China's universities can shape the future of video - and more besides - if they get IP right

For all the hype over 5G, it is far from the only technology domain in which Chinese entities are making a big play to attain technological leadership. Figures published last week by IAM’s Richard Lloyd show that video – specifically the next-generation VVC codec – is one of the most promising areas.

The rise of China tech is mainly a Huawei story, with some ZTE added in for good measure. However, Chinese inroads in video compression technology appear to be very broad-based.

No surprise, Huawei trails only Qualcomm in terms of technical contributions to the VVC standard, per data compiled by IPlytics. But the top 10 list of VVC developers also includes three China-based upstarts that played no role at all in shaping HEVC – Tencent, Tik-Tok operator Bytedance and rival video platform Kuaishou-Kwai. Further down the list is another trio of Chinese corporates for which VVC also appears to be the first major effort at contributing to video compression standards: Alibaba, Oppo and Hikvision.

But is also worth noting that several Chinese universities appear among the ‘long tail’ of entities working on the technology. Xidian University, in Xi’an, is the top academic institution in the world by this metric, having made around the same number of contributions as Microsoft (43). Peking University, Wuhan University and Zhejiang University have also taken part. The only other school among the top 50 is South Korea’s Chosun University.

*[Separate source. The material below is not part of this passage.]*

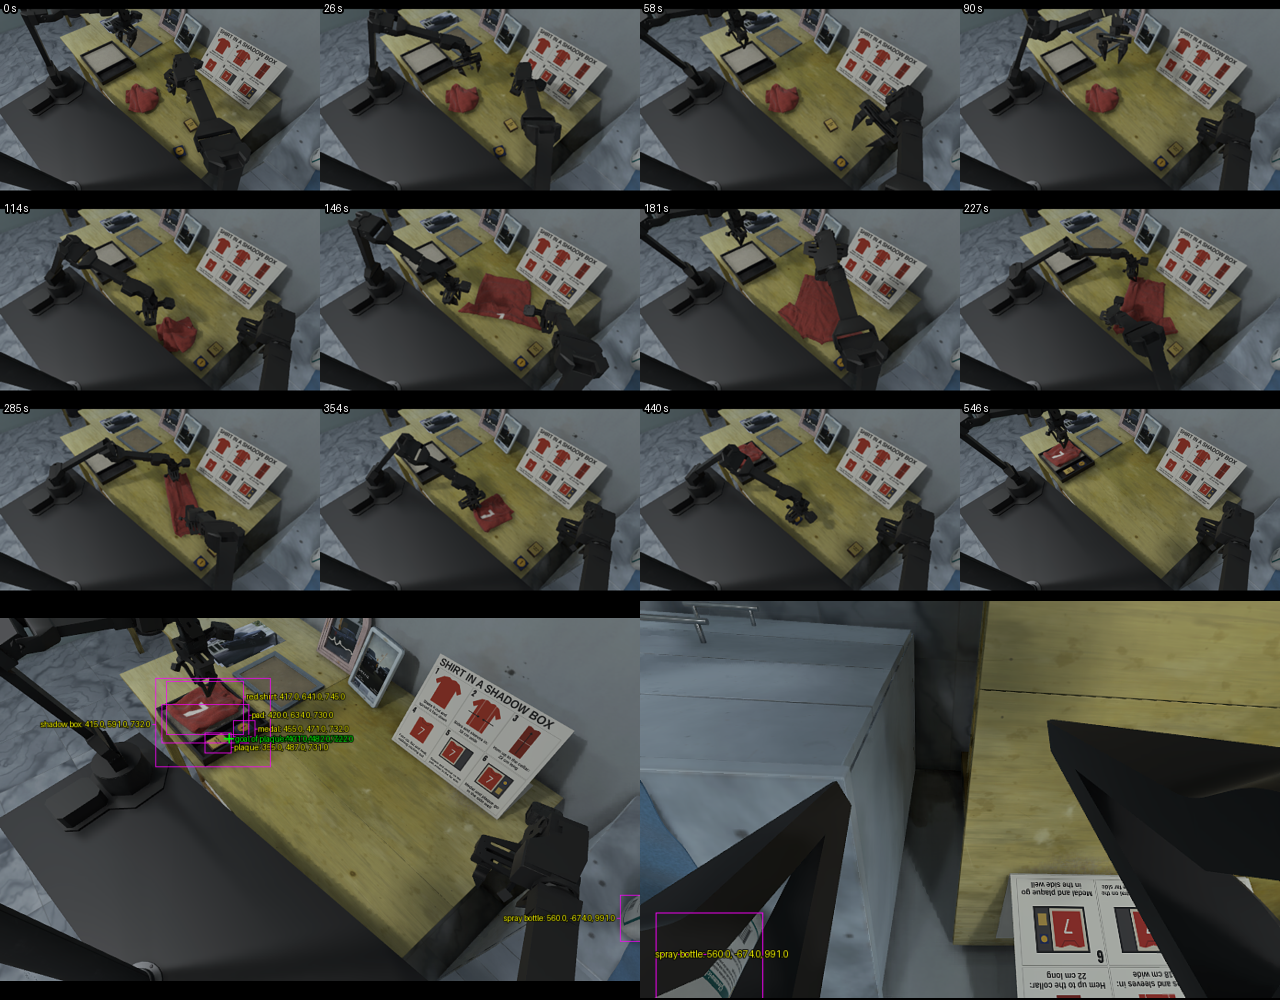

None of these Chinese universities made contributions to AVC or HEVC, and the leader Xidian, for example, has a very limited US patent portfolio. For some of these institutions, if VVC contributions yield standard essential patents, it may be one of the first opportunities they get to monetise patents related to a technology with global reach.

There is a clearly a feeling, including in China, that VVC is a potential IP moneymaker. Oppo bought around 20 applications from a South Korean inventor for a low seven-figure sum in June. Even a small portfolio will be valuable if efforts to form a pool around the technology lead to wide adoption.

Past video investments by universities in South Korea have led to monetisation efforts of unknown financial value. Several Korean educational institutes recently joined the HEVC Advance pool after leaving MPEG-LA’s competing platform, while NPE Helios Streaming has been asserting video technologies developed by state lab ETRI in conjunction with several schools.

China’s government has acted in recent years to give universities and research bodies – all of which are state funded – a freer hand in commercialising technology. The official policy on tech transfer, according to an article published by IAM last year, is that: “State-maintained R&D institutions and universities may independently decide assignment, license or investment as a trade-in of the scientific and technological achievements they hold, and shall not be required to file such assignments, licences or investments for examination and approval or for the record, save those involving state secrets and state security.”

There are some signs that this is generating more patent activity in the public sector. One example is the Chinese Academy of Sciences Institute of Microelectronics (IMECAS), which has gone after Intel for patent infringement in China (an oral hearing was held this week in Intel’s second attempt to invalidate the Chinese patent).

Still, there are significant hurdles to university tech transfer and patent licensing. Haoshu Peng, a consultant who works in the area, says that Chinese universities lag their Western counterparts both in terms of institutional tech transfer capacity and patent quality. As a result, Chinese universities tend to aim for setting up high-tech corporate projects rather than monetisation efforts focused purely on patents.

Given the huge obstacles being erected in front of Chinese corporates around the world, the Chinese government ought to be doing all it can to ensure that academic institutions can monetise their intellectual property. There are several areas for action that could make this more likely.

More clarity is always welcome around who owns state-funded R&D and who gets the financial returns it generates. IMECAS cannot be the only major lab with valuable patents that big tech players are infringing, but something is preventing greater use of these patents.

Possibly the simplest route will be to promote participation in patent pools. The pool model has both admirers and sceptics in China. But collective licensing is a great option for patent owners that might lack the institutional capability to carry out IP negotiations themselves. And working in alliance with tech players from around the world can address the unique pressures currently facing Chinese IP licensors. Huawei’s first ever decision to join a pool, for HEVC video, is at least in part a recognition of that.

Looking at what has happened in South Korea as universities become more active may be instructive as well. One thing that has been key is the development of an ecosystem of intermediaries and licensing companies – from state-backed Intellectual Discovery to small NPEs run by experienced US lawyers – that have been able to step in and help academic institutions. KAIST’s $400m verdict against Samsung Electronics also shows that domestic companies are not considered off limits. The Tencents and the Tik-Toks and other giants of the private sector ought to be paying for state-developed technology too.